Coaching Coaches

Posted By: Jack Mackey
Posted On: March 9th, 2017
Attending: Letterkenny Institute of Technology

Throughout my year in Ireland I really do feel like I have been able to make a difference in the game of basketball within Donegal. I have spent countless hours working with teams, individuals, schools and anyone else who wants to work on their game. While this has been great experience for myself and those we are working with, I believe for us to have a lasting impact that goes beyond the year we spend here, we need to work more with the coaches of team rather than the players. Almost every coach we have worked with here has been open to our ideas and methods of coaching, however with Donegal being so spread out and us being involved with many different clubs and age levels we have not been able to spend as much as we would like working with coaches. One idea we had early in the year when we recognized this trend was to gather as many coaches as we could on one night to have a clinic of sorts to discuss our knowledge of the game and maybe instruct some coaches on how to improve their strategies.

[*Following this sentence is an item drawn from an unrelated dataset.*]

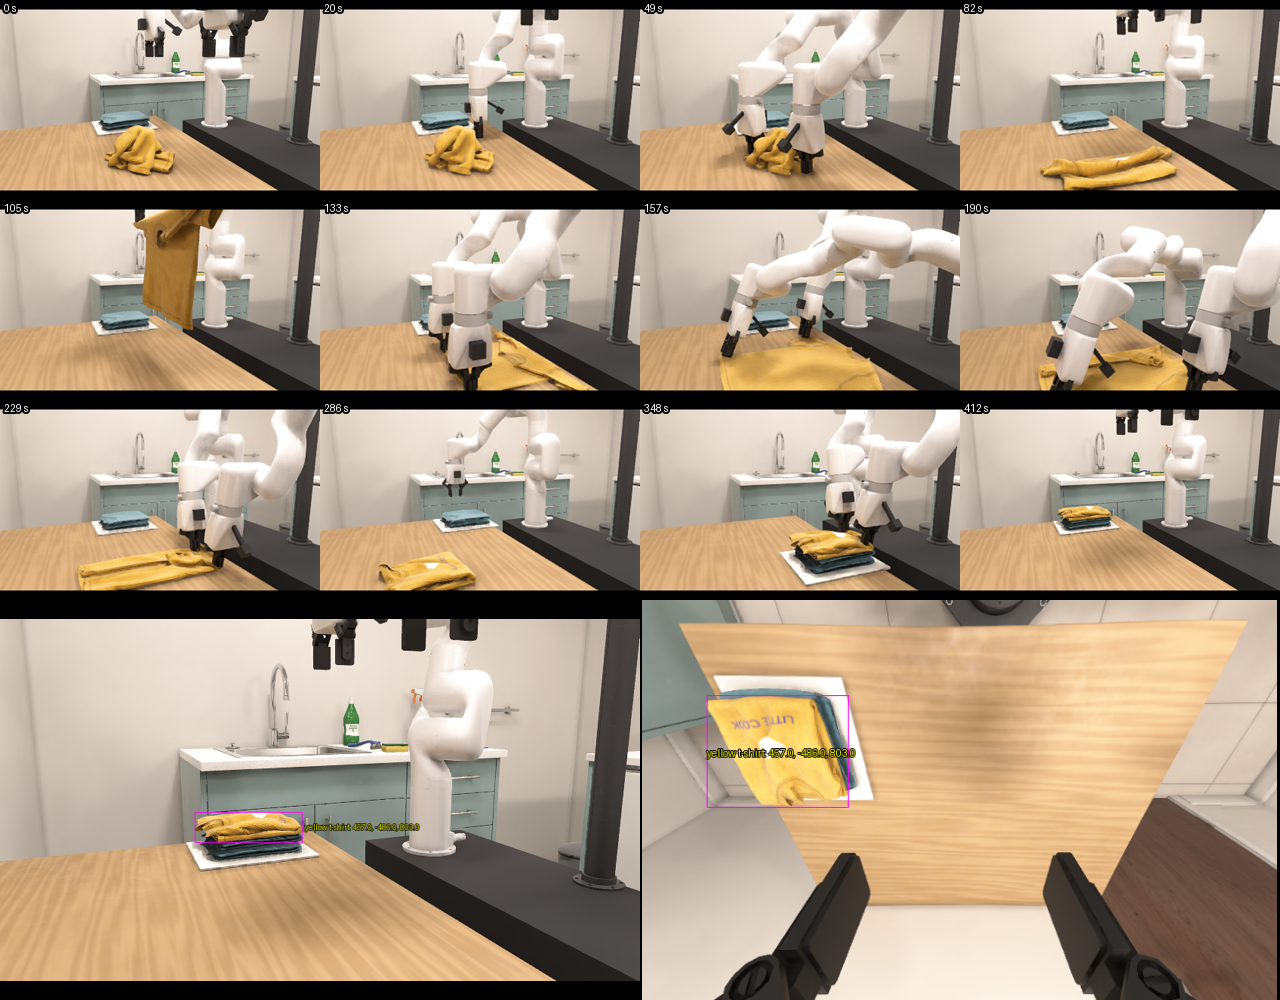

However we understood that not many people would want to be told what to do by two people 10-20 years their junior. Enter Dave Pauley, the head coach of The University of the Sciences in Philadelphia (T John’s alma mater). Coach Pauley has been coaching at USciences for 35 years and knows about as much as any person I have met when it comes to teaching basketball. He was coming to Ireland for a repreive from the long grind of a college season and to see his former player T John. We floated the idea of him coaching a clinic for local players and coaches and he was on board immediately. We had found our answer to the problem of people not wanting to listen to 22 year olds. 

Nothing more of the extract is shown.